NASA has released its Advanced Air Mobility (AAM) Community Integration Considerations Playbook, an overview of considerations relevant to local and regional AAM planning activities. It is designed to serve as a practical resource that can help provide initial information to inform local, regional, state, and tribal planning for AAM and is expected to evolve with the industry.
The playbook was compiled and created over a series of five workshops in partnership with five community-led teams responding to NASA’s announcement of the opportunity to partner on community and integration planning for AAM in February 2021.
The 28-page document states AAM is a broad concept focusing on leveraging these trends to include routine aviation mobility in urban, suburban, and rural communities. NASA believes it has the potential to provide consumers and public service providers additional local and regional mobility choices that offer the potential for improvements, such as cost and time savings, greater equity, and increased sustainability. AAM has the potential to also offer flexibility for civic and transportation planners as AAM networks are tailorable to a community’s needs, require less acreage than road and highway networks, and offer more flexibility to adapt over time.

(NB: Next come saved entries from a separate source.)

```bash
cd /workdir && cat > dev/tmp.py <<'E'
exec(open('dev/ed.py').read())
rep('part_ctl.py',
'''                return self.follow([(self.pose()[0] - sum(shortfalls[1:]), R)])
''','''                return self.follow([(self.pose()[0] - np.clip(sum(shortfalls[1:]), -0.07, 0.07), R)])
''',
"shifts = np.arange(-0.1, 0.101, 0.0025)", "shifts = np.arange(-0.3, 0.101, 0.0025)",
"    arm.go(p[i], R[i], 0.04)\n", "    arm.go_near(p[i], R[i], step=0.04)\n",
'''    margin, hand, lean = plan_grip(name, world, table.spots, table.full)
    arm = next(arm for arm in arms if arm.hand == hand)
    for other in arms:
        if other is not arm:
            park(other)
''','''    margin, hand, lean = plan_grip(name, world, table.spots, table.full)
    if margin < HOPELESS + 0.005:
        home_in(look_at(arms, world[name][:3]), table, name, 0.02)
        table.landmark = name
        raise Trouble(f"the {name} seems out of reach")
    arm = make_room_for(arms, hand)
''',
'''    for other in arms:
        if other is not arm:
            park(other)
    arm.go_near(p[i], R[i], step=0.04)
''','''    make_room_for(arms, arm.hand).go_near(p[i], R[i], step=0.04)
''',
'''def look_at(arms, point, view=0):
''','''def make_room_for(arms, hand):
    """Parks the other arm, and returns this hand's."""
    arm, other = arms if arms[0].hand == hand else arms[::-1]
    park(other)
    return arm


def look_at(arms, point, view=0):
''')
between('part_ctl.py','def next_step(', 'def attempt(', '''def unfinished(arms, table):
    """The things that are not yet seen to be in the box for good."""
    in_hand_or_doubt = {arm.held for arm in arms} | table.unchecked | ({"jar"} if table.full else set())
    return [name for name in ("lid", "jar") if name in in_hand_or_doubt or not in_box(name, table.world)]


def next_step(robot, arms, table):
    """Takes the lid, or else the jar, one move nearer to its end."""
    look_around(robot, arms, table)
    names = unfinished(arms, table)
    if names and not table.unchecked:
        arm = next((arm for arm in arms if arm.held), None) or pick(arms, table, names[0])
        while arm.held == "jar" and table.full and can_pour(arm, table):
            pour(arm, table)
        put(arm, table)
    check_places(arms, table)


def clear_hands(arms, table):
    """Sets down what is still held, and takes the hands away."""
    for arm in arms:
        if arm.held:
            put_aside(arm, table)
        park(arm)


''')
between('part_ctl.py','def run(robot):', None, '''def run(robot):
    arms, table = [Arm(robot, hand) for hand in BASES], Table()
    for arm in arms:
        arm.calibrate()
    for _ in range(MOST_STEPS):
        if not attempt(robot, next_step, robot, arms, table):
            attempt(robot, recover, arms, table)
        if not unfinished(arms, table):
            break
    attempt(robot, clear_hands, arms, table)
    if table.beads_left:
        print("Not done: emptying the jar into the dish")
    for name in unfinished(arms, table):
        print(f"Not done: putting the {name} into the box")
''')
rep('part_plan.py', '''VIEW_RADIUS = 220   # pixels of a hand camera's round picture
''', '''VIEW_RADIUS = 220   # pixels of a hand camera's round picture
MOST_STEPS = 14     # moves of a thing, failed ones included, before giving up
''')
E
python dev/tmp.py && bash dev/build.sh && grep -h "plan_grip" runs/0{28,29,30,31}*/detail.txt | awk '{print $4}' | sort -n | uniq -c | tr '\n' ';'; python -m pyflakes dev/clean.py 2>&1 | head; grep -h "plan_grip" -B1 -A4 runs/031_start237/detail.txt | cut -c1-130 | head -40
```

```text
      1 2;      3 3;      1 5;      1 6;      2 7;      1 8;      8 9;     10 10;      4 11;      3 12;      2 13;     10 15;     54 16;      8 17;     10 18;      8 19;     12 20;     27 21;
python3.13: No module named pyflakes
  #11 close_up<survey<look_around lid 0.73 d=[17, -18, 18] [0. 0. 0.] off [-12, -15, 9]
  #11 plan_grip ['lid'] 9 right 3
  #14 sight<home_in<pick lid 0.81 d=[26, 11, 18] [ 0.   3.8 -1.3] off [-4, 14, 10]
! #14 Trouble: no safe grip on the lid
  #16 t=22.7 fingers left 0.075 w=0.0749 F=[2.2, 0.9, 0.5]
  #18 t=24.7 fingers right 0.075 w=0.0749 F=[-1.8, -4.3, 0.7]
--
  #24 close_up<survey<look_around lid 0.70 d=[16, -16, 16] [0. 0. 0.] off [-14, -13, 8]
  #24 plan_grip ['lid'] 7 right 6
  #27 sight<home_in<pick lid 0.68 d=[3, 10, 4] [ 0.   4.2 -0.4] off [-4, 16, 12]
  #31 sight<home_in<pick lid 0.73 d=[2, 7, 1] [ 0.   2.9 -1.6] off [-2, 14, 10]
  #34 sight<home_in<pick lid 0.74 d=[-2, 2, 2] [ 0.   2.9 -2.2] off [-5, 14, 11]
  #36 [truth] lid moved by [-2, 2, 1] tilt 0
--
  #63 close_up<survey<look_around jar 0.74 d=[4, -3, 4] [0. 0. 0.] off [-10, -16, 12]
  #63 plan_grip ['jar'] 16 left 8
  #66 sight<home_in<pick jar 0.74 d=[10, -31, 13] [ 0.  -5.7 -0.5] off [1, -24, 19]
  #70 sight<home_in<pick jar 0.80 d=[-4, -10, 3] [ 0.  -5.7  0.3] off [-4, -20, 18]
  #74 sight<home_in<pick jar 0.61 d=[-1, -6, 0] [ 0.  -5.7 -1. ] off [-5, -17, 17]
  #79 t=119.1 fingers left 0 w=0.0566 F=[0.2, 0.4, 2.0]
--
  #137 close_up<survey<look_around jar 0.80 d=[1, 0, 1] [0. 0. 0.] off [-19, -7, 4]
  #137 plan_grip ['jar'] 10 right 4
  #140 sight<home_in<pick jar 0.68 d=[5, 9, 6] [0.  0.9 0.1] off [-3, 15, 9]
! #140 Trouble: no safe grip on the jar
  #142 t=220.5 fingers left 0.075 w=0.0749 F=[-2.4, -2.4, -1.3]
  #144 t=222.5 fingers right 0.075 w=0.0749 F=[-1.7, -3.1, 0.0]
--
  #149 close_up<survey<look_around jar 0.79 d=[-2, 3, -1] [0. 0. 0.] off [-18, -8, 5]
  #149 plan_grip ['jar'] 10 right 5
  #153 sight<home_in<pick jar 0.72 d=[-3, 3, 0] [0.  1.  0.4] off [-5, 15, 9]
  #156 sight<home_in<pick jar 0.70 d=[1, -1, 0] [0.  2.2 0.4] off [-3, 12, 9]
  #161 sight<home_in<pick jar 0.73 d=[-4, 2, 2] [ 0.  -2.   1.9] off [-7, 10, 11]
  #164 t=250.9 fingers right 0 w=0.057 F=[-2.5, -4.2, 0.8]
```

AAM includes moving light, time-critical packages by small uncrewed air systems – informally known as “drones.” These packages could include medical supplies to isolated areas or sensors to inspect pipelines or rail tracks. AAM also includes the movement of people and cargo within communities, whether this is transporting rural patients to the hospital, passengers to the airport, or packages to a central distribution point where they could be delivered with the mail in electric vehicles. AAM includes regional travel too short or lacking demand for existing air travel, but too long for an easy ground trip. AAM is made possible through integrated and connected multimodal infrastructure and data networks. Infrastructure networks will include existing transportation structures such as roads, airports, and train and bus stations and new AAM infrastructure such as vertiports. Data networks include new equipment, such as navigational aids, connections, such as satellite frequencies, and data such as, local weather observations.